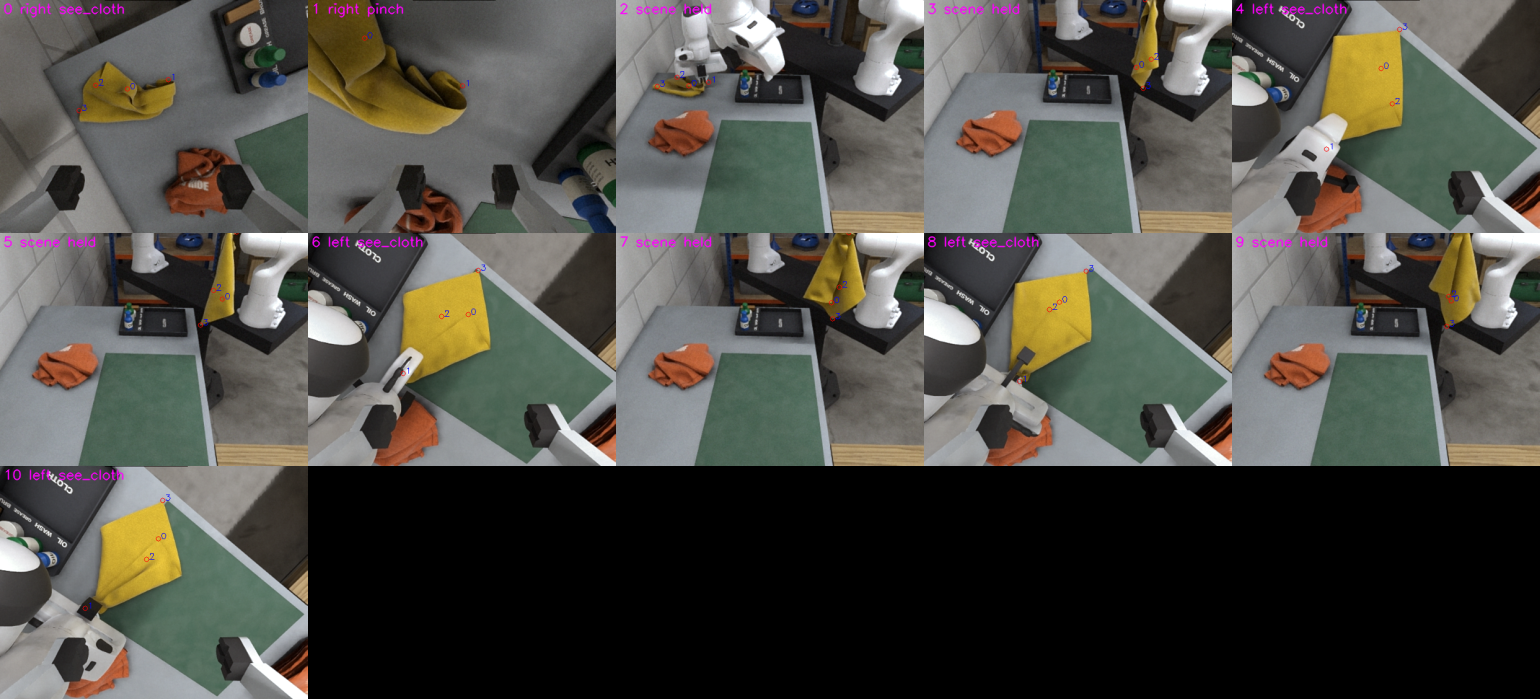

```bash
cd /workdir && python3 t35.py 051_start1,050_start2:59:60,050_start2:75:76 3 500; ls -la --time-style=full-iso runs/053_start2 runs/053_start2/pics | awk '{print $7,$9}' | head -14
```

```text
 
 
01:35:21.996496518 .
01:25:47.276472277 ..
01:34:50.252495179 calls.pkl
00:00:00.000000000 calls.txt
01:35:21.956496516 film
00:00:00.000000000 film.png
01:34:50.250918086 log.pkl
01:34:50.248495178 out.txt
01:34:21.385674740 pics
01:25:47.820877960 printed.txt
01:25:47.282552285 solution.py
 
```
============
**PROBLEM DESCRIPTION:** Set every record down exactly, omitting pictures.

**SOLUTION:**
```bash
cd /workdir && python3 t35.py 051_start1,050_start2:59:60,050_start2:75:76 3 500; ls -la --time-style=full-iso runs/053_start2 runs/053_start2/pics | awk '{print $7,$9}' | head -14
```

```text
 
 
01:35:21.996496518 .
01:25:47.276472277 ..
01:34:50.252495179 calls.pkl
00:00:00.000000000 calls.txt
01:35:21.956496516 film
00:00:00.000000000 film.png
01:34:50.250918086 log.pkl
01:34:50.248495178 out.txt
01:34:21.385674740 pics
01:25:47.820877960 printed.txt
01:25:47.282552285 solution.py
 
```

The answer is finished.